Les analystes de Bernstein ont expliqué le 20 janvier dans une note de recherche que les coûts de formation totaux de DeepSeek pour son modèle V3 étaient inconnus, mais qu’ils seraient beaucoup plus élevés que les 5,58 millions de dollars que la startup a déclaré avoir utilisés pour la puissance de calcul. Les analystes ont également indiqué que les coûts de formation du modèle R1, tout aussi acclamé, n’ont pas été divulgués.
Qui a créé la startup chinoise DeepSeek ?
DeepSeek est une startup basée à Hangzhou dont l’actionnaire majoritaire est Liang Wenfeng, cofondateur du fonds spéculatif quantitatif «High-Flyer», d’après les registres d’entreprise chinois, consultés par l’agence de presse, Reuters.
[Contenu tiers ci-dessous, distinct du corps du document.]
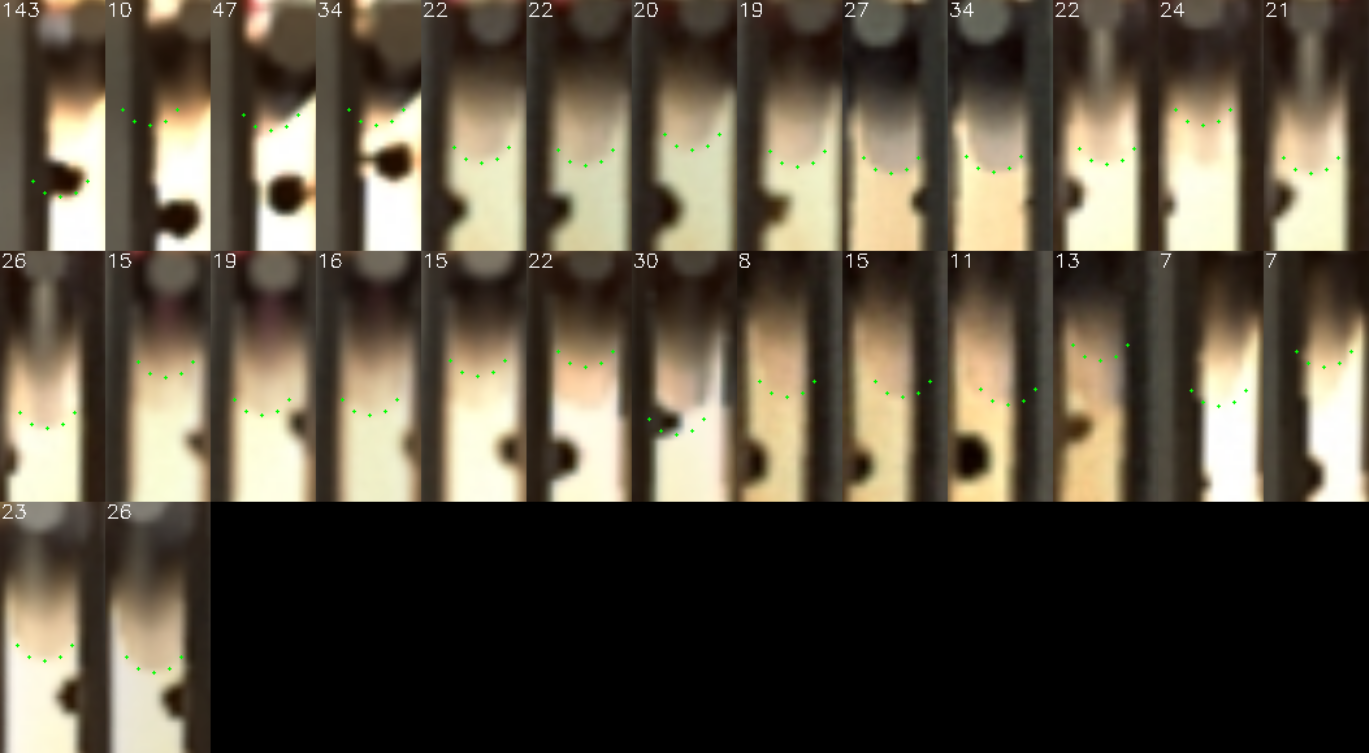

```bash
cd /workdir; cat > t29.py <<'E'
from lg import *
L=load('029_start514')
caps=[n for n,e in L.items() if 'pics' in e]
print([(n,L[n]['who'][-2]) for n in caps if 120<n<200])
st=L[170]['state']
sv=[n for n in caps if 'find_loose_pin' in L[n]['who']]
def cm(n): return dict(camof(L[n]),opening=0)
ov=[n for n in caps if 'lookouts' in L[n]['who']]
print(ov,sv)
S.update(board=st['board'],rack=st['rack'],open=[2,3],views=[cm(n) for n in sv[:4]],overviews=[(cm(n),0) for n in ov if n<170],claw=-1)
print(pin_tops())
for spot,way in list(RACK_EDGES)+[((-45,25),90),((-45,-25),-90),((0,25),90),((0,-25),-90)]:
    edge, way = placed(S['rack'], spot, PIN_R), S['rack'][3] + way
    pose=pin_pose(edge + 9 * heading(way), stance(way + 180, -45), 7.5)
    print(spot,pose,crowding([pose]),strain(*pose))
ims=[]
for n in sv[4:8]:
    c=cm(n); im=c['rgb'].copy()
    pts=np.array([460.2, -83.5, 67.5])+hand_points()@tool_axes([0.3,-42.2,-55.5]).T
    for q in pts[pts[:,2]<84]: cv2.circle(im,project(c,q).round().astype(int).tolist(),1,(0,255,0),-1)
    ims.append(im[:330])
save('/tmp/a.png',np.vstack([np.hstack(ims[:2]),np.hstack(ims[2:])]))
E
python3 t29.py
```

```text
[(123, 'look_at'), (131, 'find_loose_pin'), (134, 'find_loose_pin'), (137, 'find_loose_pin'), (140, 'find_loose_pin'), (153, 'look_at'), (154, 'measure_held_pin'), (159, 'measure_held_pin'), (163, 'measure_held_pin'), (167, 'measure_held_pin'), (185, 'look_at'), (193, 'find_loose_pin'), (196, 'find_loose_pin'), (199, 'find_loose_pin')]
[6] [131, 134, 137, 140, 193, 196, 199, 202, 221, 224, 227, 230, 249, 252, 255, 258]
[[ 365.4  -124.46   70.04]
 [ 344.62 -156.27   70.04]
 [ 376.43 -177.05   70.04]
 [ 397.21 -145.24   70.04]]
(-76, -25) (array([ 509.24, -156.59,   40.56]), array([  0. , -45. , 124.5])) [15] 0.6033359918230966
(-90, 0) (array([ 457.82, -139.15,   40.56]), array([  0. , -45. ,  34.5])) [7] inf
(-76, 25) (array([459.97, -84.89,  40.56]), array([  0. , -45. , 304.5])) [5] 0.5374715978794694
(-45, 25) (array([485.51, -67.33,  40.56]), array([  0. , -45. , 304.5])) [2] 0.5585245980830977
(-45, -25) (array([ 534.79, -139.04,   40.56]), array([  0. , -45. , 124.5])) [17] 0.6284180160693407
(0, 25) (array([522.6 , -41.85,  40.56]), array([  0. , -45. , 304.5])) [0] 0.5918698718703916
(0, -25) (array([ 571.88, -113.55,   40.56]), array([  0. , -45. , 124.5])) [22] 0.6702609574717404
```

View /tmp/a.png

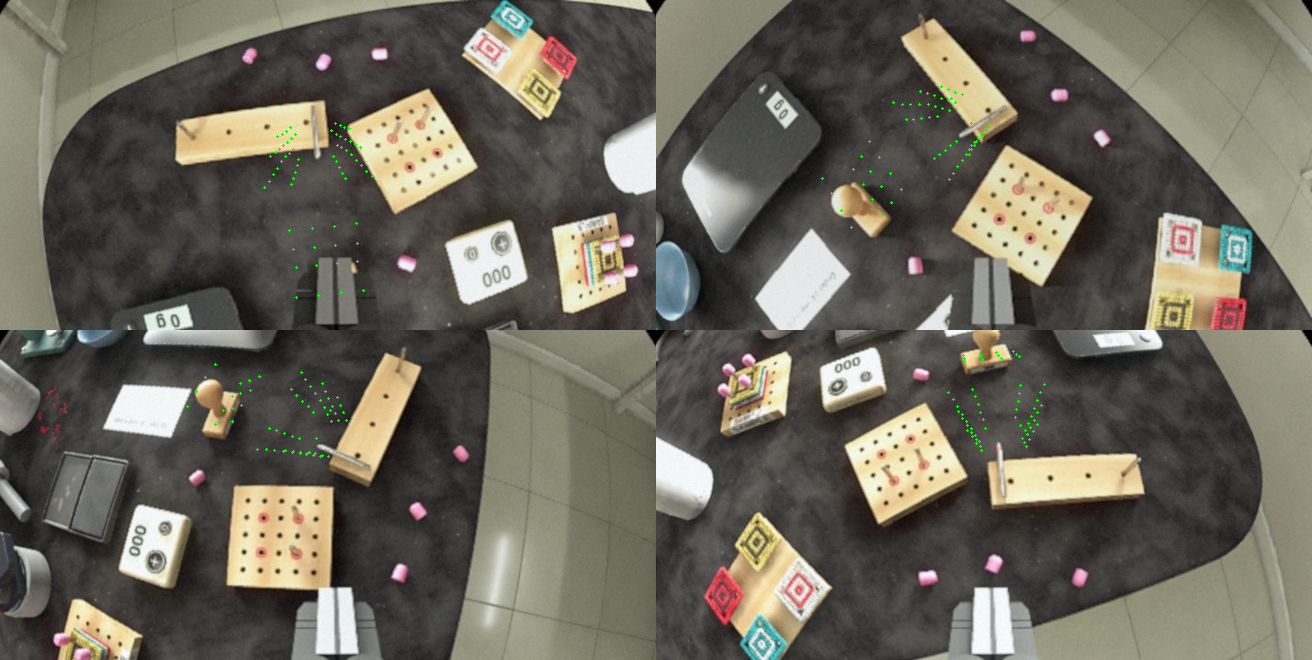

Le fonds spéculatif quantitatif «High-Flyer» a annoncé en mars 2023 sur son compte WeChat officiel qu’il «repartait à zéro» pour concentrer ses ressources sur la création d’un «nouveau groupe de recherche indépendant, pour explorer l’essence de l’AGI» (Intelligence Générale Artificielle).
DeepSeek a été créé plus tard dans l’année. De leurs côtés, les créateurs de ChatGPT, OpenAI, définissent l’AGI comme des systèmes autonomes qui surpassent les humains dans la plupart des tâches à valeur économique.
Aucune donnée n’a été communiqué que le montant dont High-Flyer a investi dans DeepSeek. Toutefois, High-Flyer possède des bureaux dans le même bâtiment que DeepSeek, ainsi que des brevets relatifs à des grappes de puces utilisées pour entraîner des modèles d’IA, toujours selon les registres d’entreprise chinois.
De plus, l’unité d’IA de High-Flyer a déclaré sur son compte WeChat officiel en juillet 2022 qu’elle possédait et exploitait une grappe de 10 000 puces A100.
Que pense le gouvernement chinois de la startup chinoise DeepSeek?
Le succès rencontré par DeepSeek a été remarqué dans les principaux cercles politiques chinois. Le 20 janvier, jour où DeepSeek-R1 a été rendu public, le fondateur Liang Wenfeng a participé à un symposium à huis clos pour les hommes d’affaires et les experts organisé par le premier ministre chinois Li Qiang, selon l’agence de presse Xinhua.
La présence de Liang Wenfeng à cette réunion peut être un signe que le succès de DeepSeek pourrait être important dans la stratégie politique de Pékin de surmonter les contrôles à l’exportation de Washington et de parvenir à l’autosuffisance dans des industries stratégiques telles que l’IA.
Pourquoi la startup chinoise DeepSeek inquiète les marchés asiatiques?
Les marchés et analystes ont mit du temps à encaisser les annonces selon lesquelles le modèle de DeepSeek serait performant tout en fonctionnant sur des puces à capacité réduite, ce qui pourrait remettre en question la domination des groupes américains du secteur – dont le géant des puces Nvidia.
À Tokyo, les titres des sociétés japonaises liées aux semi-conducteurs, également potentiellement menacées, dévissaient vers 03h00, le 27 janvier, tels que Advantest, le fournisseur de Nvidia (-8,07%), Screen Holdings (-3,85%) et Disco Corp (-2,90%).
Le puissant groupe d’investissement japonais SoftBank, qui avait bondi la semaine dernière avec sa participation au massif projet d’IA dévoilé par Donald Trump aux États-Unis, plongeait également ce 27 janvier à 6,09%. Fujikura, qui fabrique des câbles pour centres de données, s’effondrait aussi de 8%.
«La domination (américaine) ne peut pas être considérée comme acquise. L’émergence de DeepSeek en Chine indique que la concurrence s’intensifie : même si elle ne représente peut-être pas une menace significative pour l’instant, cela montre que les futurs rivaux défieront plus rapidement qu’attendu les entreprises déjà installées», a déclaré Charu Chanana, directrice de la stratégie d’investissement chez Saxo Markets, citée par Bloomberg et l’AFP.